Su questa persona dallo strano aspetto l’occhio del signor Winkle si fermò, e il signor Pickwick fu pronto a presentarla, dicendo:
— Un amico del nostro amico qui. Abbiamo scoperto stamane che il nostro amico avea relazioni col teatro di qua, benchè non gli piaccia di farlo sapere a molti, e questo signore appartiene appunto all’arte drammatica. Egli si apparecchiava a favorirci un aneddoto di palcoscenico, quando voi siete entrato.
— Quanti ne volete degli aneddoti, — disse lo sconosciuto del giorno innanzi, avvicinandosi al signor Winkle, e parlando in tono basso e confidenziale. — Un bel tipo, fa le fatiche più grosse, non è attore, uomo strano, ogni sorta di disgrazie, Jemmy faccia da cataletto, così lo chiamano nell’arte.
Il signor Winkle e ll signor Snodgrass s’inchinarono cortesemente a questo signor Jemmy, e ordinato del ponce, ad imitazione del resto della compagnia, presero i loro posti intorno alla tavola.

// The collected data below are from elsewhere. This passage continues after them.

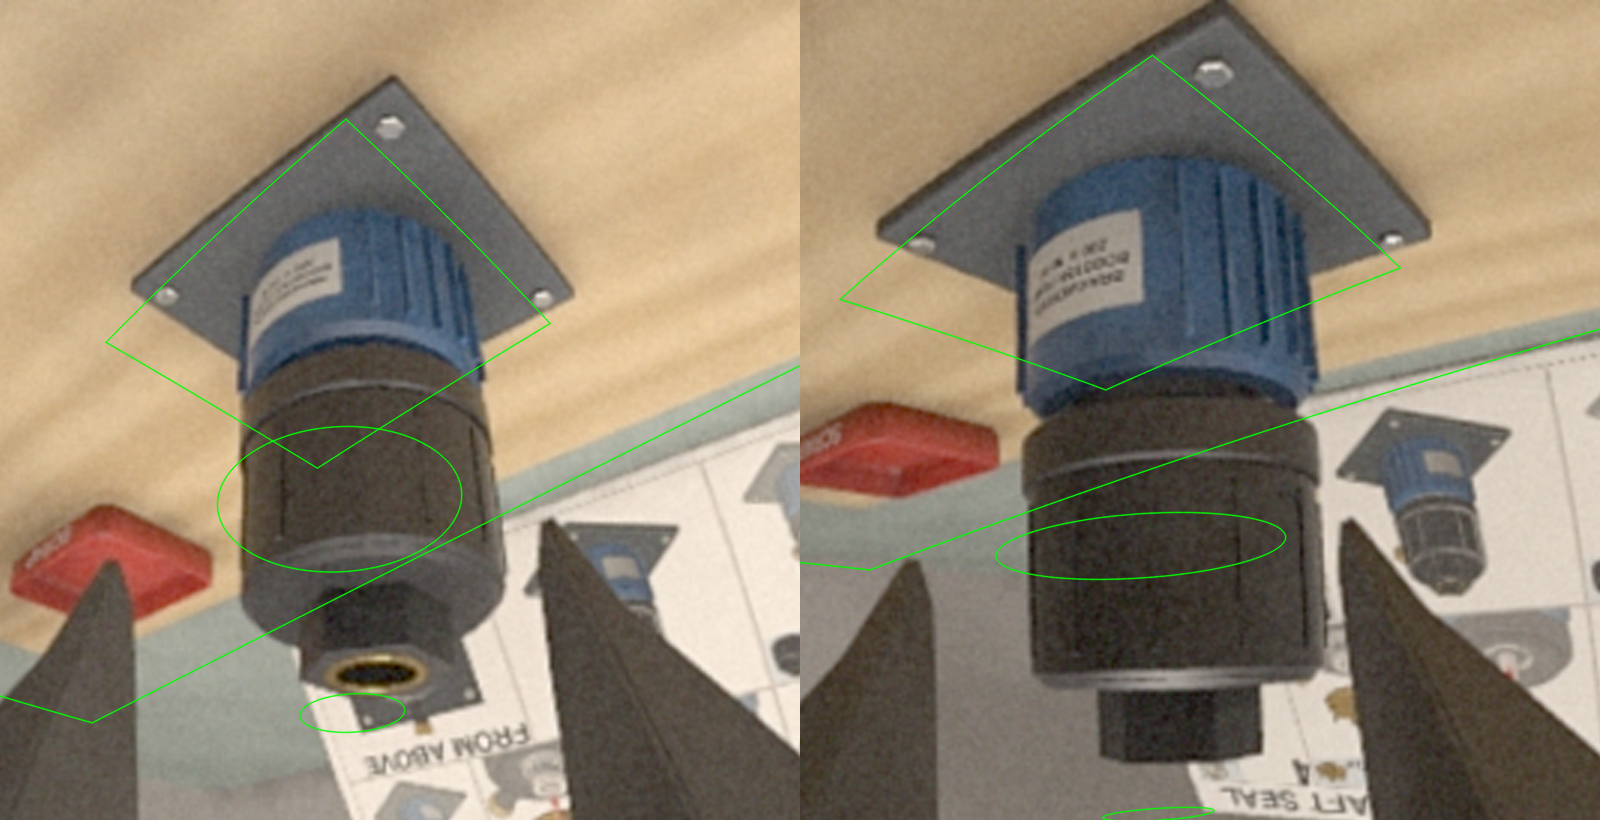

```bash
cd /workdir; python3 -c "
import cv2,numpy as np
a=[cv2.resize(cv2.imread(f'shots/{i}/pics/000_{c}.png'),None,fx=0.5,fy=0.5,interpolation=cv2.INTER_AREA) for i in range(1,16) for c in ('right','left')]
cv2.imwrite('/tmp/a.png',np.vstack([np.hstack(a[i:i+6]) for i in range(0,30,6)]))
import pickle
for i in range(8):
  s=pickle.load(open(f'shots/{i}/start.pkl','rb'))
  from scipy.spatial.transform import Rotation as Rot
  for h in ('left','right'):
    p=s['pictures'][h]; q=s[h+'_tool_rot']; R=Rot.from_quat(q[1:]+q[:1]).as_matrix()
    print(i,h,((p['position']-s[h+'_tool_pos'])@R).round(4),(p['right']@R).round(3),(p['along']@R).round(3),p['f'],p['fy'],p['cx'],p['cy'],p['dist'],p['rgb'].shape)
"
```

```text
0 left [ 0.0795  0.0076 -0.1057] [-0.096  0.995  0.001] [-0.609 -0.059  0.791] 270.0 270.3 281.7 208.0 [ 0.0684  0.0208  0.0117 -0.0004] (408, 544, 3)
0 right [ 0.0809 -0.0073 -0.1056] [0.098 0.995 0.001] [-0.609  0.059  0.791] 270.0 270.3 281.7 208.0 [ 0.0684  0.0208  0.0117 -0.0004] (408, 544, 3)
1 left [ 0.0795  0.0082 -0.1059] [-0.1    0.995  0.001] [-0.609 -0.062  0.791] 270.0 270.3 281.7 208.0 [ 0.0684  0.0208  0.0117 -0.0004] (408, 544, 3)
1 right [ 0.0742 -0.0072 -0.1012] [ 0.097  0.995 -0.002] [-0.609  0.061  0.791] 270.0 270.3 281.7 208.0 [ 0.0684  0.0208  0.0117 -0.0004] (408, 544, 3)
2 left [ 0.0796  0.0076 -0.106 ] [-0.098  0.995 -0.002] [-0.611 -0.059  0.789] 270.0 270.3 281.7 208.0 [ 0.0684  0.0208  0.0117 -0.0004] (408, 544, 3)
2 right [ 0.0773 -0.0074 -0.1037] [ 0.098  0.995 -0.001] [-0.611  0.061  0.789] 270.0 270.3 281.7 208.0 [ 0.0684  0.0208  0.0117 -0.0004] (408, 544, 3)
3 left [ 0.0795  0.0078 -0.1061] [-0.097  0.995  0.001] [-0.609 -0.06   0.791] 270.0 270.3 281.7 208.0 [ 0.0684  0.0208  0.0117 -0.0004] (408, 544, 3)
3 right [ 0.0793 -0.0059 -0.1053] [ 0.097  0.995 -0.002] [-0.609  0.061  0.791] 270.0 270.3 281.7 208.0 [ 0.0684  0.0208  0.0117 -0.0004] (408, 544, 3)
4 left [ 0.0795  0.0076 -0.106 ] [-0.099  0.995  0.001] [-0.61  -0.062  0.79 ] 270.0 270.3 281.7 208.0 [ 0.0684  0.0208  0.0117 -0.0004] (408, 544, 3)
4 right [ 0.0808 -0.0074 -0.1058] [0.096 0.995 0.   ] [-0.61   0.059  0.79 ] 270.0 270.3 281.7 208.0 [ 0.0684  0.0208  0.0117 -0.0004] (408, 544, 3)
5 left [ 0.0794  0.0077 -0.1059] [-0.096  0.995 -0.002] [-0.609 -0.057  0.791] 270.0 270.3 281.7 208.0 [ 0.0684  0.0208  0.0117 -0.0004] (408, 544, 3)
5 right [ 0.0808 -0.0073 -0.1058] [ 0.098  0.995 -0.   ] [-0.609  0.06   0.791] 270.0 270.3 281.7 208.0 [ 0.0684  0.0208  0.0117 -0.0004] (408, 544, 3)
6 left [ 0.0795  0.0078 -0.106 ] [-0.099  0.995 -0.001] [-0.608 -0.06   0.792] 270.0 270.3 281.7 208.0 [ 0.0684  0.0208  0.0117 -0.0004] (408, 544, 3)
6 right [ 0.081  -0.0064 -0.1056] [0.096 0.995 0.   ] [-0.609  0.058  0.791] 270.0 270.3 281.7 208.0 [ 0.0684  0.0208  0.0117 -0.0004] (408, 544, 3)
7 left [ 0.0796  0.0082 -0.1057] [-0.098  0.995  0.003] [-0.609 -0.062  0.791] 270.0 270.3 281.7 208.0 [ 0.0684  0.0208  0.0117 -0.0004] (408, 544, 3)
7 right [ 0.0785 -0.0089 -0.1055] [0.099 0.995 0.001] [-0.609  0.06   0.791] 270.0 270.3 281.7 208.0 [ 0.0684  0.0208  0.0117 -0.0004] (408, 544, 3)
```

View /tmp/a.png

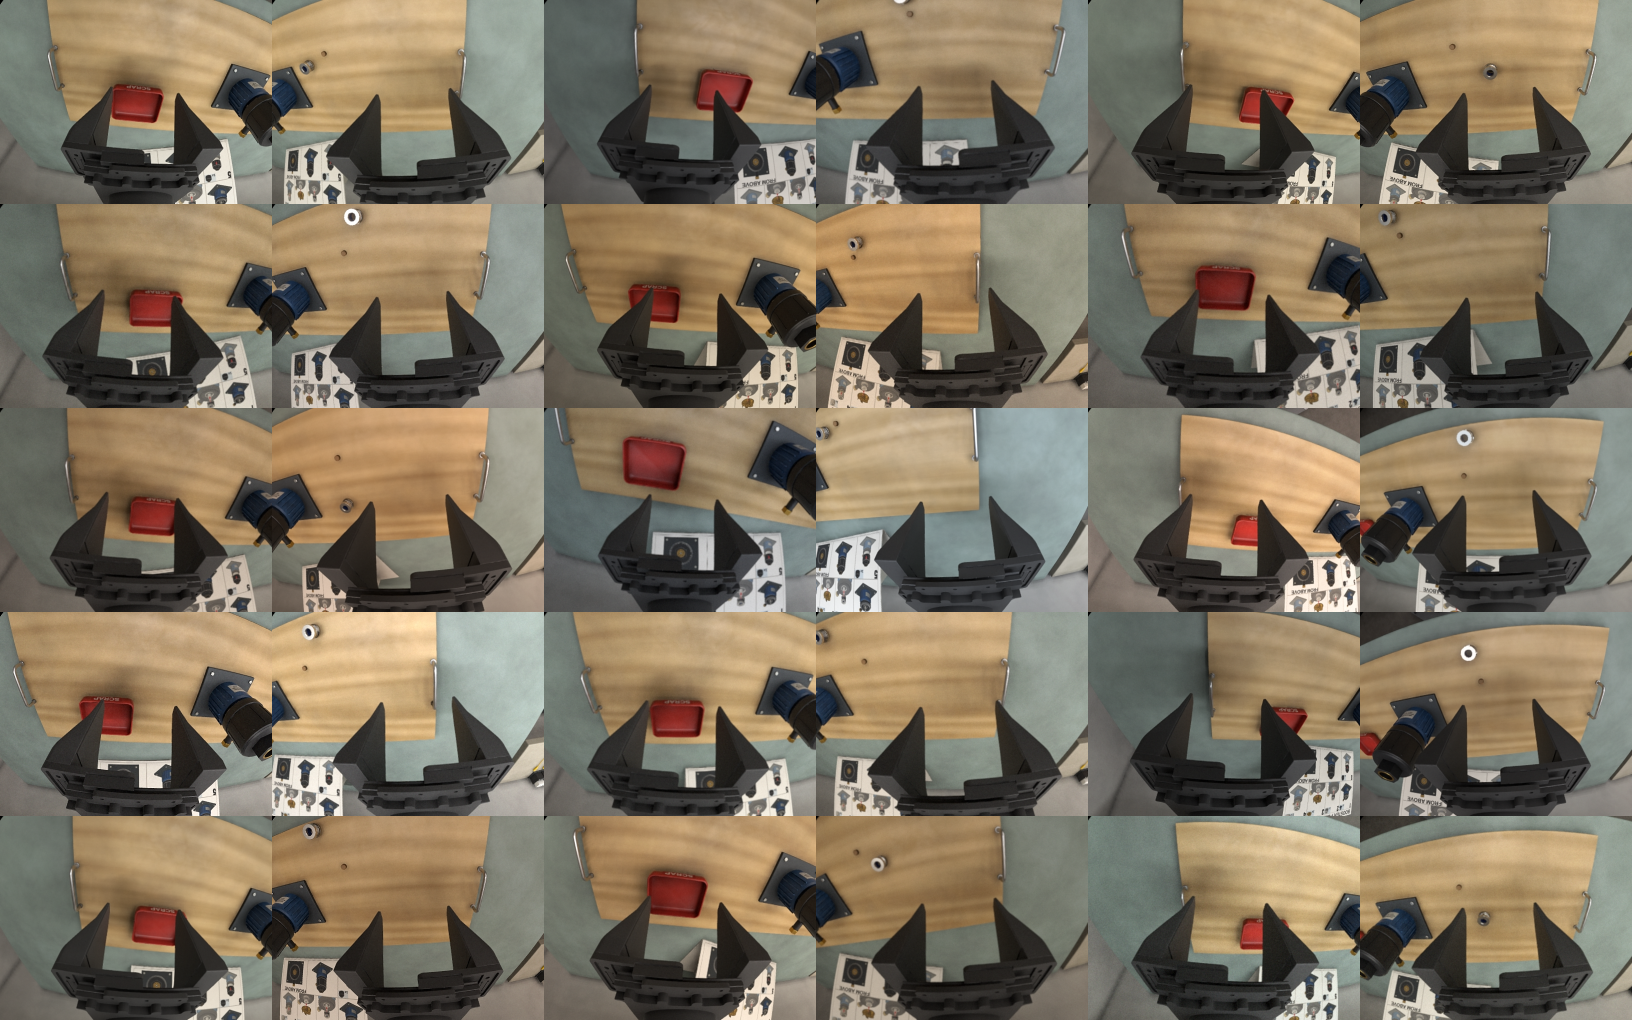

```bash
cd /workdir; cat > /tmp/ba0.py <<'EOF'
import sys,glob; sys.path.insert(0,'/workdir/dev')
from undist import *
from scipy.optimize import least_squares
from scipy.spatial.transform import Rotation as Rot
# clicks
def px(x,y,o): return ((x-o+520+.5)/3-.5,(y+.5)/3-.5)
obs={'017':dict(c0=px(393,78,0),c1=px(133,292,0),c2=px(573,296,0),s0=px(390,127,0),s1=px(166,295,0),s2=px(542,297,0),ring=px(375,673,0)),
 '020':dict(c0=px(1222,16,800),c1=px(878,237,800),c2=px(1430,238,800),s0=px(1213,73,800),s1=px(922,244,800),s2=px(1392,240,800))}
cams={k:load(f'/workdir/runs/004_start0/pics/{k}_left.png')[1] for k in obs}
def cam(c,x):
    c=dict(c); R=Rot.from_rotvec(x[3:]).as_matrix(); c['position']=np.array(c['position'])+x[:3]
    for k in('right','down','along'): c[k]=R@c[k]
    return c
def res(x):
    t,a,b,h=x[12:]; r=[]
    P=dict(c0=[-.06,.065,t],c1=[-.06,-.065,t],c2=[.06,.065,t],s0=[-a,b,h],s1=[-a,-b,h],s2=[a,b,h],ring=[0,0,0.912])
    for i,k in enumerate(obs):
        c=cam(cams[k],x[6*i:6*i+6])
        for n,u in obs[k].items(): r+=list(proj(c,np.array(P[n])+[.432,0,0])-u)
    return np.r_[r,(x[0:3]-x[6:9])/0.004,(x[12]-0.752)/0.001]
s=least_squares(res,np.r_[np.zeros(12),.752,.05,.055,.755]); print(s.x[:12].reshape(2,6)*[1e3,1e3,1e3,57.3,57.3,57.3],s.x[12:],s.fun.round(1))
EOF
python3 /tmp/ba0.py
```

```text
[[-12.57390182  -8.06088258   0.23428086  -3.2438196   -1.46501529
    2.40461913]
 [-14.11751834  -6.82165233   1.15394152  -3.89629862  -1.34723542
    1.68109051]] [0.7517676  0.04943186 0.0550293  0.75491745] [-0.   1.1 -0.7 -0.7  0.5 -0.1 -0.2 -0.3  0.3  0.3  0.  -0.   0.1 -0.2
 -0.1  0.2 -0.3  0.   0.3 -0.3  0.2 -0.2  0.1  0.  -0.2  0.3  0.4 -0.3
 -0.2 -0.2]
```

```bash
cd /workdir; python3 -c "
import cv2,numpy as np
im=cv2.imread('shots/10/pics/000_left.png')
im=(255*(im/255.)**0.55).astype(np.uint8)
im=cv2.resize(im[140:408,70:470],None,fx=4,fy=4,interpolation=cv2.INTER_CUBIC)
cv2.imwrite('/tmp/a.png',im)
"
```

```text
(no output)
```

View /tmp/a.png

— Ed ora, signore, — disse il signor Pickwick, — volete favorirmi il racconto ch’eravate sul punto di incominciare?
Il lugubre personaggio tirò fuori dalla tasca un rotolo molto sudicio di carta, e volgendosi al signor Snodgrass, che avea già posto mano al suo libro degli appunti, domandò con voce cupa, perfettamente consona all’aspetto:
— Siete voi il poeta?
— Ma.... così, scrivo qualche cosuccia, — rispose il signor Snodgrass, piuttosto imbarazzato da quella domanda direttagli a bruciapelo.
— Ah! la poesia è per la vita quel che sono i lumi o la musica per la scena. Strappate a questa i suoi falsi ornamenti ed all’altra le sue illusioni, e fatemi la finezza di dirmi quel che ci resta di reale e che ci possa premere.
— Verissimo, signore, — rispose il signor Snodgrass.
— Stare di qua dalla ribalta, — riprese a dire l’uomo lugubre, — è come lo stare a sedere ad una solennità di corte, ammirando le vesti di seta e la folla gaudente e sfarzosa; stare al di là, sulle scene, significa essere la gente che fabbrica quella vistosa ricchezza, gente sconosciuta e non curata, e lasciata a se stessa perchè nuoti od affoghi, viva o muoia di fame, al beneplacito della fortuna.
— Certamente, — disse il signor Snodgrass, il quale sentiva la necessità di dir qualche cosa, visto che l’occhio infossato di quel singolare individuo si fissava specialmente sopra di lui.
— Avanti, Jemmy, — disse il viaggiatore spagnuolo, niente brontolii, parla forte, svelto, silenzio.
— Volete prendere un altro bicchiere, prima d’incominciare? — chiese il signor Pickwick.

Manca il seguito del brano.